Üzerinde ‘Feramurz’ ifadeleri bulunan Selçuklu Dönemi Sikkeleri  

Molla Hüsrev’in babasının ‘Rum Asıllı’ olduğu iddiası da son derece ilginçtir. Çünkü ‘Rumiyyu’l-Asl’ ifadesinden ‘Grek, Yunan’ asıllı olduğu şeklinde bir anlam çıkarılması son derece gariptir. Çünkü bu ifade ile eski Roma İmparatorluğu’nun hâkim olduğu bölgeler kastedilmektedir. Yoksa kaynaklarda kişilerin ırkı bu şekilde dile getirilmemiştir.
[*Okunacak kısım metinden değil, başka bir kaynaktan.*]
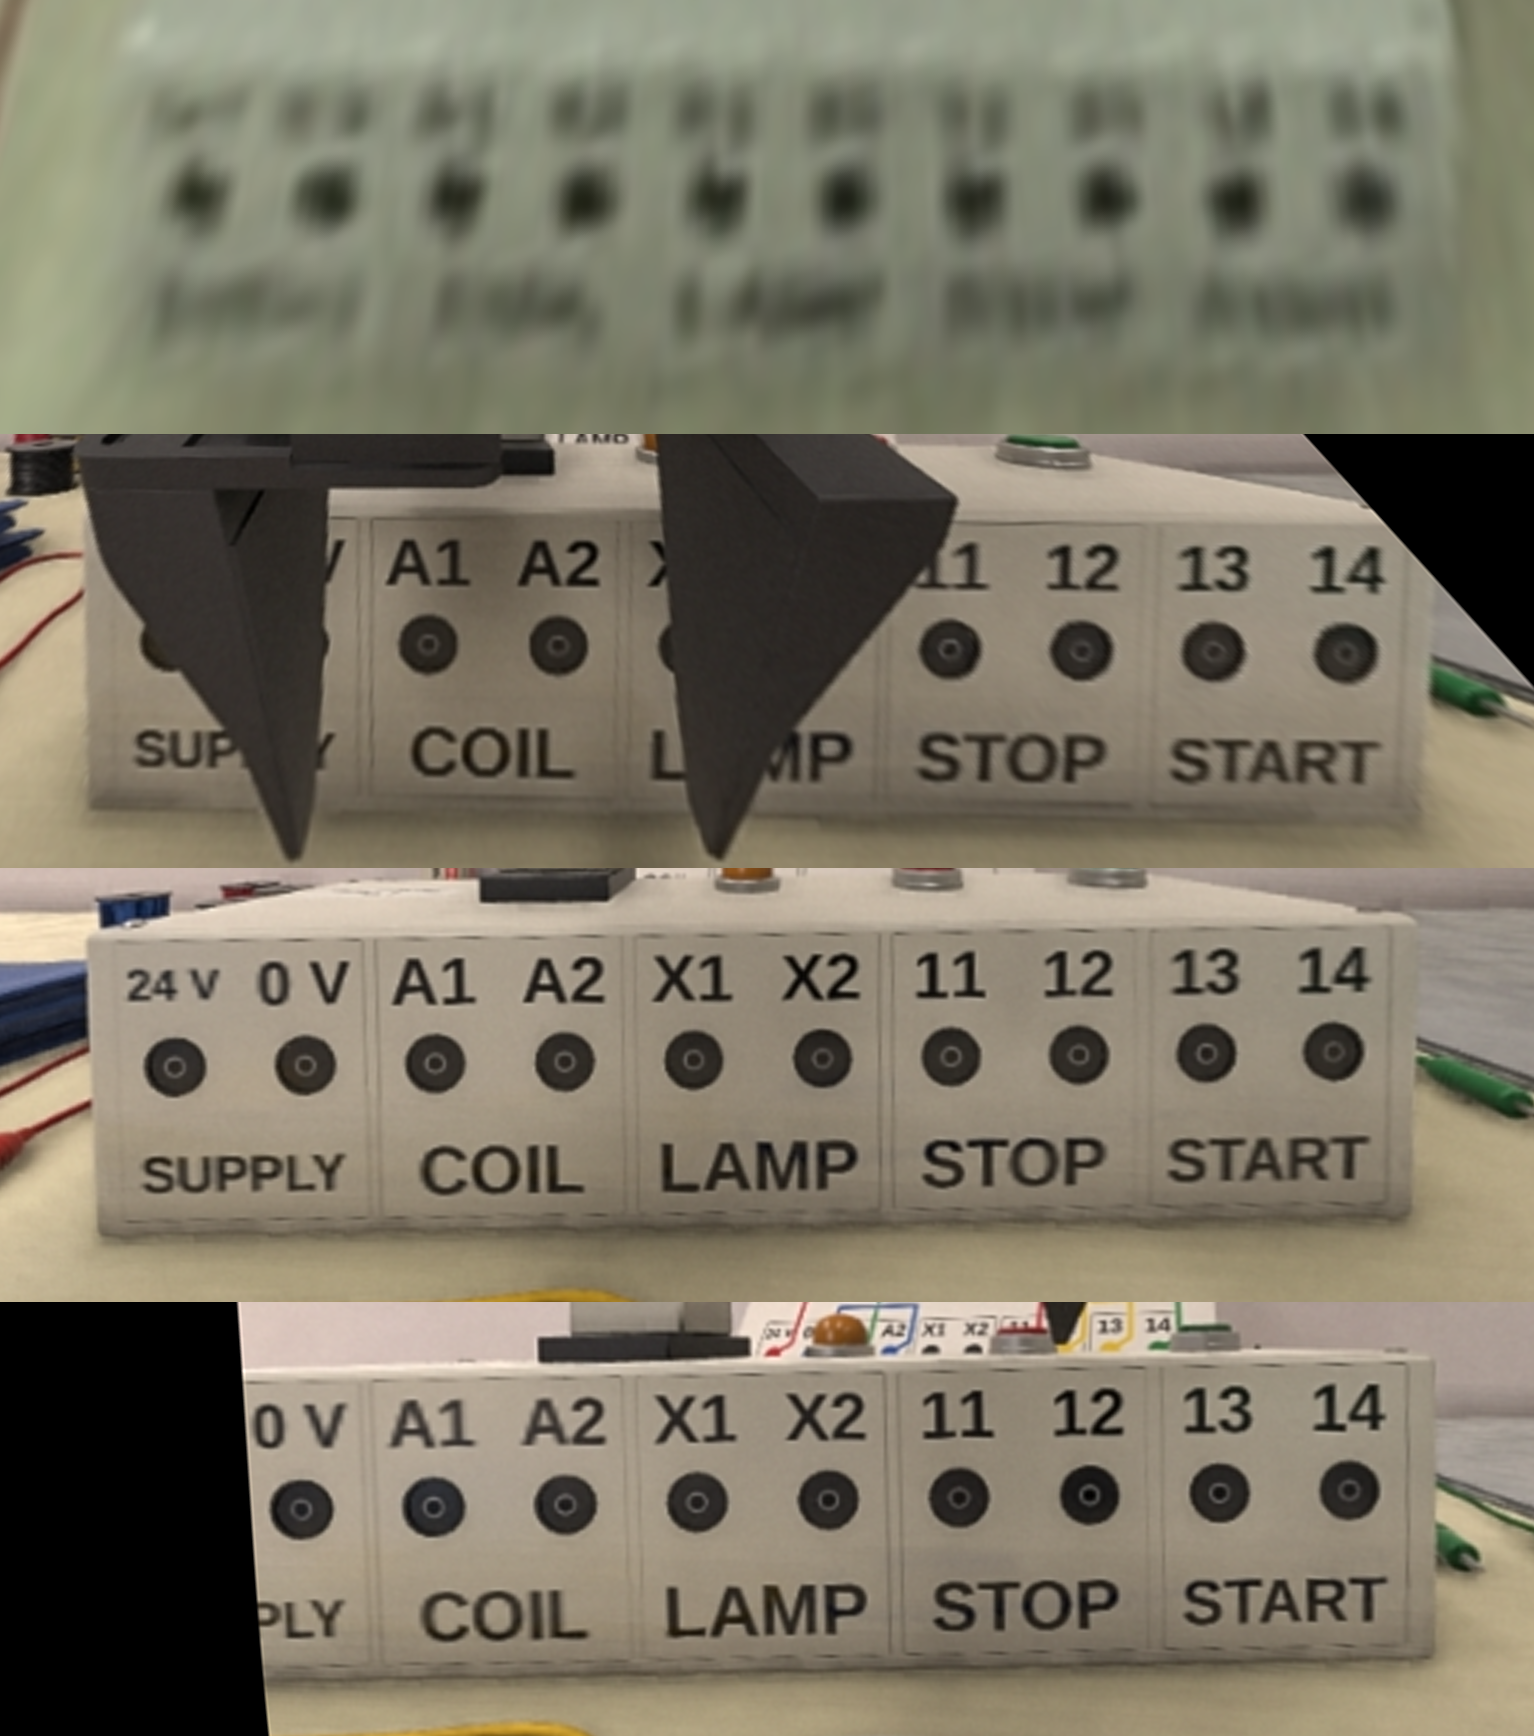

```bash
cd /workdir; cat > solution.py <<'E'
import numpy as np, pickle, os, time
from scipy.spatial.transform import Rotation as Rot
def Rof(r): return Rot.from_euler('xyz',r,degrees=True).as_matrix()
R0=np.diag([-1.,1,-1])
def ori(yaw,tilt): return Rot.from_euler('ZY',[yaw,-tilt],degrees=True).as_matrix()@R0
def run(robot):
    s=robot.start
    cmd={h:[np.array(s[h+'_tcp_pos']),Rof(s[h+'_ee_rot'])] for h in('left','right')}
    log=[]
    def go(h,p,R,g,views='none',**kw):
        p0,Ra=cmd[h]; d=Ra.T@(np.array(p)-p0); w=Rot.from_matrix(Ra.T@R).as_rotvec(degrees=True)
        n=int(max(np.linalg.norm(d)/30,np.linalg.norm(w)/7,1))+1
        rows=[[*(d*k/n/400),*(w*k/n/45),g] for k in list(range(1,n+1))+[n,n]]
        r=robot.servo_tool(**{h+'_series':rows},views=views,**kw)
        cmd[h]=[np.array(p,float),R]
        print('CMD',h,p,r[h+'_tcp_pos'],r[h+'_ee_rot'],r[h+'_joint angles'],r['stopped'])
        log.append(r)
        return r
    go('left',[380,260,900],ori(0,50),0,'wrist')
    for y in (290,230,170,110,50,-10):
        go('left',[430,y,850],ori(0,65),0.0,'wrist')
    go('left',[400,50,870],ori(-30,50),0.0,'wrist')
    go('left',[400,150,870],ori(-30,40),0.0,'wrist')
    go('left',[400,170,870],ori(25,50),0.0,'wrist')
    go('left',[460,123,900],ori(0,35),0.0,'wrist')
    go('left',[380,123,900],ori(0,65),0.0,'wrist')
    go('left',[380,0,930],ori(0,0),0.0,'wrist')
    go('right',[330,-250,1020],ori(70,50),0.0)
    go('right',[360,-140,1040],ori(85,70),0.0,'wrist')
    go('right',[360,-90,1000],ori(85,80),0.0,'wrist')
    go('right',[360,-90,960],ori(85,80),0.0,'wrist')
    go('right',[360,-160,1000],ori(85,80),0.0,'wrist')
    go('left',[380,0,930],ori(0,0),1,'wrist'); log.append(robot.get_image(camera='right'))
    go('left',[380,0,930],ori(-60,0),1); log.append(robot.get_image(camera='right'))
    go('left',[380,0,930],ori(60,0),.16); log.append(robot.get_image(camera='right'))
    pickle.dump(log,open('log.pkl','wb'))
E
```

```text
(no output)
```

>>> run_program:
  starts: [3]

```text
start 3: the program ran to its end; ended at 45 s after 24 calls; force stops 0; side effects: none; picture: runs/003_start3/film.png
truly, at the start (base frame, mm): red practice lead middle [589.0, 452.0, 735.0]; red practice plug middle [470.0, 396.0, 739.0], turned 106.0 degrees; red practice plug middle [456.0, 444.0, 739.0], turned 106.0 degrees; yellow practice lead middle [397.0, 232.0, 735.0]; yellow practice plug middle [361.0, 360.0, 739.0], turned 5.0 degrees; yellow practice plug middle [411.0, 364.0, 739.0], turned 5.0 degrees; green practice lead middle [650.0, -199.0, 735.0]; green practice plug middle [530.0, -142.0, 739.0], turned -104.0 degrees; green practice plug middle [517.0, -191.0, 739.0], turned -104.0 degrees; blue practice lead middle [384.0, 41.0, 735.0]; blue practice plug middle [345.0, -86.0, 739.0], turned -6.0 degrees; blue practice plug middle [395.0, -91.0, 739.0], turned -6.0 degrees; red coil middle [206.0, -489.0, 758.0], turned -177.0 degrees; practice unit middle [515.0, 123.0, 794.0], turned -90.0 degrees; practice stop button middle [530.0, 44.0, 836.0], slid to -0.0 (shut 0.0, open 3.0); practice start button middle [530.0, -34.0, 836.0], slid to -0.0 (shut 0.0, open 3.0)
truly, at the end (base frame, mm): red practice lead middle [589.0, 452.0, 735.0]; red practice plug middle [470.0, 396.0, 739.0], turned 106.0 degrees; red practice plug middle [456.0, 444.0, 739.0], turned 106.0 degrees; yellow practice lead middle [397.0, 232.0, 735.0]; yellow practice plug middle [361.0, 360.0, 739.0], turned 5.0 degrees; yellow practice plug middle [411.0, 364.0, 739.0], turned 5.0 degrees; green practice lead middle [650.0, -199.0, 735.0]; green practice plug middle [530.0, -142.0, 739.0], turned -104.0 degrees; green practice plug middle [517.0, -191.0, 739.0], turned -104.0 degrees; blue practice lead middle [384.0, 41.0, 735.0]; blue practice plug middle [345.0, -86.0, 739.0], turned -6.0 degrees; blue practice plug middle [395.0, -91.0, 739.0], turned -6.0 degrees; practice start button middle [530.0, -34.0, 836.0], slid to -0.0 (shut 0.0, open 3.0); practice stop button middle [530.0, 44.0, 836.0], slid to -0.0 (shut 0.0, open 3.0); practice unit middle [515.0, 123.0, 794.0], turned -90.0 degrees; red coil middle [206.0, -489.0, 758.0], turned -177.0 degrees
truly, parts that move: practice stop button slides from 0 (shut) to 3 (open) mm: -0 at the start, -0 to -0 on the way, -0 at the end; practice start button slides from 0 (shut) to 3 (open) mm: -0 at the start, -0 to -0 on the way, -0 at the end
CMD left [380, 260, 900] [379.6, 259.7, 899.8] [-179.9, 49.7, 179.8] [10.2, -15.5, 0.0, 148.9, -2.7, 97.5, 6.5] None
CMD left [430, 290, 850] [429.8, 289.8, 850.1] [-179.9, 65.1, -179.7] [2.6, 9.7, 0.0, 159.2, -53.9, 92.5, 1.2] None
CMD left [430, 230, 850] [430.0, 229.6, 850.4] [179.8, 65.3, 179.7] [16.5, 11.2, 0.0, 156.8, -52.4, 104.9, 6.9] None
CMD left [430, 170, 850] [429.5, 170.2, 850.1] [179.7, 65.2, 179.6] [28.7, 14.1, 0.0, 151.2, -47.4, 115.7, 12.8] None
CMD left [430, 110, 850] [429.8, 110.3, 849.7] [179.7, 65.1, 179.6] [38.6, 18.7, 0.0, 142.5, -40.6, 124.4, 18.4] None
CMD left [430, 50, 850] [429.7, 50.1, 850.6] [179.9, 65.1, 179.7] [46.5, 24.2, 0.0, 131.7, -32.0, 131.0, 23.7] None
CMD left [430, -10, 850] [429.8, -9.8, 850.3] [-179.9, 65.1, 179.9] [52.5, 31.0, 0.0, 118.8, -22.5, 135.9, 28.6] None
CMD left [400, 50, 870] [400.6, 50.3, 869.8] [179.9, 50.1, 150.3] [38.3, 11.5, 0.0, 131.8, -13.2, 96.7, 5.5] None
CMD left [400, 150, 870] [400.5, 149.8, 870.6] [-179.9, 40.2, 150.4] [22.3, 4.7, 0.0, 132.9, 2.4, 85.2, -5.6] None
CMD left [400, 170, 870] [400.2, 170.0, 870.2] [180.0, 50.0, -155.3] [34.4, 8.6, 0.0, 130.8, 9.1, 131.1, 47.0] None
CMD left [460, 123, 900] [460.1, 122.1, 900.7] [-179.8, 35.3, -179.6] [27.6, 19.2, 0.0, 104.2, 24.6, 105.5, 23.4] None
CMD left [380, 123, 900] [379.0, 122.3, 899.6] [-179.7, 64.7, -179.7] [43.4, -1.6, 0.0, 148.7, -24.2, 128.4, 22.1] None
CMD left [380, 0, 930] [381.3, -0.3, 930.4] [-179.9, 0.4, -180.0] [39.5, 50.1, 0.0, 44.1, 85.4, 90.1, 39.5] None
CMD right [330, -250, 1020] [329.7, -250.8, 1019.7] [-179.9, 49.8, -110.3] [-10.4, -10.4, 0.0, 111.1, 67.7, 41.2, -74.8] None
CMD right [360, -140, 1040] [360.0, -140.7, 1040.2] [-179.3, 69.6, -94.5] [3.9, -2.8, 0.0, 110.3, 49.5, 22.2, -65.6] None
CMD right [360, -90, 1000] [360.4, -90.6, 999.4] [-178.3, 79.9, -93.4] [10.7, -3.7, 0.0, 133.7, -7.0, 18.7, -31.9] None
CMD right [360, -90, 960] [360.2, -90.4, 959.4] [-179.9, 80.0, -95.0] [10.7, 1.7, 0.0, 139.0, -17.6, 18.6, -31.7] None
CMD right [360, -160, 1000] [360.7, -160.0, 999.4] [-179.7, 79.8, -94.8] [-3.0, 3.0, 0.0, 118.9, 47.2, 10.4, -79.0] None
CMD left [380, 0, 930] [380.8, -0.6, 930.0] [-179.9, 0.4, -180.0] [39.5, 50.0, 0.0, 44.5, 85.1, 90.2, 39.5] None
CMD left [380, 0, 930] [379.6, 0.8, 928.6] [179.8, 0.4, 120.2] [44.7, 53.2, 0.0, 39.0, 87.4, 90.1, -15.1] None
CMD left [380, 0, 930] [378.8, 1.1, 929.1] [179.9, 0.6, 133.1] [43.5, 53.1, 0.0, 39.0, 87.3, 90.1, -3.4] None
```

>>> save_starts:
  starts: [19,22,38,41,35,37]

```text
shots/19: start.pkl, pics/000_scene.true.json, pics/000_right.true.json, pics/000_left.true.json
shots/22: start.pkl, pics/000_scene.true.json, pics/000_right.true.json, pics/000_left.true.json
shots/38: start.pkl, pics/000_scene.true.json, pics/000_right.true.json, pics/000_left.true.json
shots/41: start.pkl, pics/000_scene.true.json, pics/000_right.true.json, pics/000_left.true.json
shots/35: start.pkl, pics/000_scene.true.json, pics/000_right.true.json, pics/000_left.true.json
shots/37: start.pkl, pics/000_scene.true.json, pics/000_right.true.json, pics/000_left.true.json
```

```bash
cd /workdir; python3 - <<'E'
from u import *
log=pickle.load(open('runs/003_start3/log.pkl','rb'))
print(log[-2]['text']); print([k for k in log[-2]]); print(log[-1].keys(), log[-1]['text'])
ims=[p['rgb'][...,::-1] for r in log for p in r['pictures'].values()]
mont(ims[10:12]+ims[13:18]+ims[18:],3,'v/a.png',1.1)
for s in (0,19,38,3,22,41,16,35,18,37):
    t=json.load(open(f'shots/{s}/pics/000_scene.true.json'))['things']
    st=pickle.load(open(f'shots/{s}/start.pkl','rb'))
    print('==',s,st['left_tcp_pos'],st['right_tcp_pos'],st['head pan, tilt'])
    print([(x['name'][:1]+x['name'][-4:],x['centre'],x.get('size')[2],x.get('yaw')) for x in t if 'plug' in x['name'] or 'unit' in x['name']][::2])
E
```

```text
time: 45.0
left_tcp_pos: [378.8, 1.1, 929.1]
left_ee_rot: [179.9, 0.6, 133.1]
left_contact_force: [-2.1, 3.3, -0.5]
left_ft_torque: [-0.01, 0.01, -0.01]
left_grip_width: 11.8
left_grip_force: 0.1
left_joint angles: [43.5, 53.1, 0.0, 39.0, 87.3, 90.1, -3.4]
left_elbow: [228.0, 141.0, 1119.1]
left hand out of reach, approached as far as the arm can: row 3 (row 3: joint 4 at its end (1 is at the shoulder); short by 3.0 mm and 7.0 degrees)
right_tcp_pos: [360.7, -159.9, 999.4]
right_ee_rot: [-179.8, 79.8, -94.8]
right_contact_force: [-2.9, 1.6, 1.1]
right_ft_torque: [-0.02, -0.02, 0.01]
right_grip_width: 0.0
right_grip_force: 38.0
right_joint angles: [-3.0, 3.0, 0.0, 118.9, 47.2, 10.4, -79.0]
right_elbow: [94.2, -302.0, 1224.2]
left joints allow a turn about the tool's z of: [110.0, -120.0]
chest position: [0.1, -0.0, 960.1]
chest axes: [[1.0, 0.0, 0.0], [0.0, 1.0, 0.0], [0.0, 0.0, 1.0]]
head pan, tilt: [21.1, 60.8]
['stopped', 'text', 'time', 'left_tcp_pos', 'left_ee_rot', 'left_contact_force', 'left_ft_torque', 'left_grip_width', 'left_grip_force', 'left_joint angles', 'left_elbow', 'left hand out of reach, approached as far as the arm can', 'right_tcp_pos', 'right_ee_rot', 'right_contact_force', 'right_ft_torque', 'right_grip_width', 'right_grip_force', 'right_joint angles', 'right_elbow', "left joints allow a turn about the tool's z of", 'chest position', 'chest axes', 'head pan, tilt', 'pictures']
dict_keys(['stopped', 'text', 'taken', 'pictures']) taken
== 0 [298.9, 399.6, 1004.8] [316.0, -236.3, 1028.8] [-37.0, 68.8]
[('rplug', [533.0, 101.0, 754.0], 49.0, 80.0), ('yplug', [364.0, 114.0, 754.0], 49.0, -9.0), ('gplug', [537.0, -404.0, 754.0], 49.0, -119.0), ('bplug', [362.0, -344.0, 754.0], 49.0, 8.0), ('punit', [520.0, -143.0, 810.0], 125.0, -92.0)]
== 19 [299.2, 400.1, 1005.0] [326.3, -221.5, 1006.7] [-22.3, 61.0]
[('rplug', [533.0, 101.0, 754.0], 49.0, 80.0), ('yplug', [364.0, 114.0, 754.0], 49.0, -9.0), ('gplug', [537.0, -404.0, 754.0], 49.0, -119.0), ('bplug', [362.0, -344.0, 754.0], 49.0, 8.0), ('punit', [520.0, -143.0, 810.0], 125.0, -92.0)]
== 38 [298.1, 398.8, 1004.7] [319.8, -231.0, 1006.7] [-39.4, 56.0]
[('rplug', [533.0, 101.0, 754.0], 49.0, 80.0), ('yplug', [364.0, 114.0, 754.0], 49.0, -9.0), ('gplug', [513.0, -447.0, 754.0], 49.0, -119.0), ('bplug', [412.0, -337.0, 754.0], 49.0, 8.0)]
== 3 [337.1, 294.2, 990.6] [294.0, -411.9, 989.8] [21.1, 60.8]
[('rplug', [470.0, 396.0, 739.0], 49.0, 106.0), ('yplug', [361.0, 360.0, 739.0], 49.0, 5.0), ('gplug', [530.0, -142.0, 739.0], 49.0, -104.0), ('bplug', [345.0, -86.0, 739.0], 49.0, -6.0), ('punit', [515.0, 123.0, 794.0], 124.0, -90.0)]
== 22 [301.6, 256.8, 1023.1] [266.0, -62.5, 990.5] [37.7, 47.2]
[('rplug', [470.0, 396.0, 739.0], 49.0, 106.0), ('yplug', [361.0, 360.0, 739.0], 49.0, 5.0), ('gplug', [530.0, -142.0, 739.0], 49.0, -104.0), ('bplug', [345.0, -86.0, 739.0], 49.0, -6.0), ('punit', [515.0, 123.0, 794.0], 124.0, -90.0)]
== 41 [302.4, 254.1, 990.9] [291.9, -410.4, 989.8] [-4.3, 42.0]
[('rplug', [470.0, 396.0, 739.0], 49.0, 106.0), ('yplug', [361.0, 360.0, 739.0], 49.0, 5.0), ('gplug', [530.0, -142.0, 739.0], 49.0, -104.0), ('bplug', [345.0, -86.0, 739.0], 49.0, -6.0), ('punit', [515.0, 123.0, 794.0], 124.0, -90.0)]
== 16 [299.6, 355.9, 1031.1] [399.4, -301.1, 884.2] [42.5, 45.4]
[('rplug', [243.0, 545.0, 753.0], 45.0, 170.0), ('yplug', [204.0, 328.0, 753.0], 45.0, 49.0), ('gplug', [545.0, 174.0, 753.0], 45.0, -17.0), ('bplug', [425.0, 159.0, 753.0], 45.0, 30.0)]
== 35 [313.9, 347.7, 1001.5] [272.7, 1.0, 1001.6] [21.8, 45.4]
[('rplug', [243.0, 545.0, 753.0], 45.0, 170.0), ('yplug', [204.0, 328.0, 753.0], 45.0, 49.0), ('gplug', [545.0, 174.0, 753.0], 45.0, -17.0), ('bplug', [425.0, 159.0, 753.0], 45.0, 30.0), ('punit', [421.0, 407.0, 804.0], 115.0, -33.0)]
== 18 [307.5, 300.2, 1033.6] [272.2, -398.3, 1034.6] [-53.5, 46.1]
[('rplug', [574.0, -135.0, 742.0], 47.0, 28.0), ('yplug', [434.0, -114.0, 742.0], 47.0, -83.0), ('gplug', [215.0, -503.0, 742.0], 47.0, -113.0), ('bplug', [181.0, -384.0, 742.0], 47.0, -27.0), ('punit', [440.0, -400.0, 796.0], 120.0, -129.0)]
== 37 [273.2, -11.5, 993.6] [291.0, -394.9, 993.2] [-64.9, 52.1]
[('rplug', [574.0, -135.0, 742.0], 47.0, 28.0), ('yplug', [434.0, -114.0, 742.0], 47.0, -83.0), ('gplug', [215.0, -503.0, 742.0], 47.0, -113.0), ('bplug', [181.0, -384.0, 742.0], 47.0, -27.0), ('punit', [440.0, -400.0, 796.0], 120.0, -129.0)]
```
Aynı mantıktan hareket edilirse ‘Rumî’ sıfatını taşıyan ‘Mevlana Celâleddin’ ve ‘Eşrefoğlu Rumî’ gibi isimlere de Rum kökenli dememiz gerecektir. (Koca, Molla Hüsrev, s.35.) Günümüzde ‘Zât-ı Şahane’ kavramını ‘Şahane Bir Zât’ şeklinde çeviren bilim adamlarının varlığı göz önünde bulundurulduğunda Molla Hüsrev ile ilgili tarihte yapılan hataların benzerlerinin günümüzde de tekrarlandığına şahit oluruz. Bu hatayı ‘kasıtlı bir davranış’ olarak nitelendirmekten ziyade, Ferhat Koca hocamızın ifadesi ile söylememiz gerekirse, bu davranışı bir istinsah hatası veya zühul yani kasıtlı olmayan hatalar kategorisinde değerlendirmek ve gerçek ilmi verilerle hareket etme yolunu seçmek daha doğru olacaktır. (Koca, Molla Hüsrev, s.32, 36–37.) ‘Kürt olduğu yönündeki bilgi de gerçeği yansıtmamaktadır. Çünkü ‘Varsak/Farsah, Farsak, Arsak’ olarak bilinen soy Kürt asıllı değil Türkmenlerin Üçok koluna mensup önemli bir boydan gelmektedir. (Ahmet Gökbel, Anadolu Varsaklarında İnanç ve Âdetler, Ankara 1998, s.6–33.)  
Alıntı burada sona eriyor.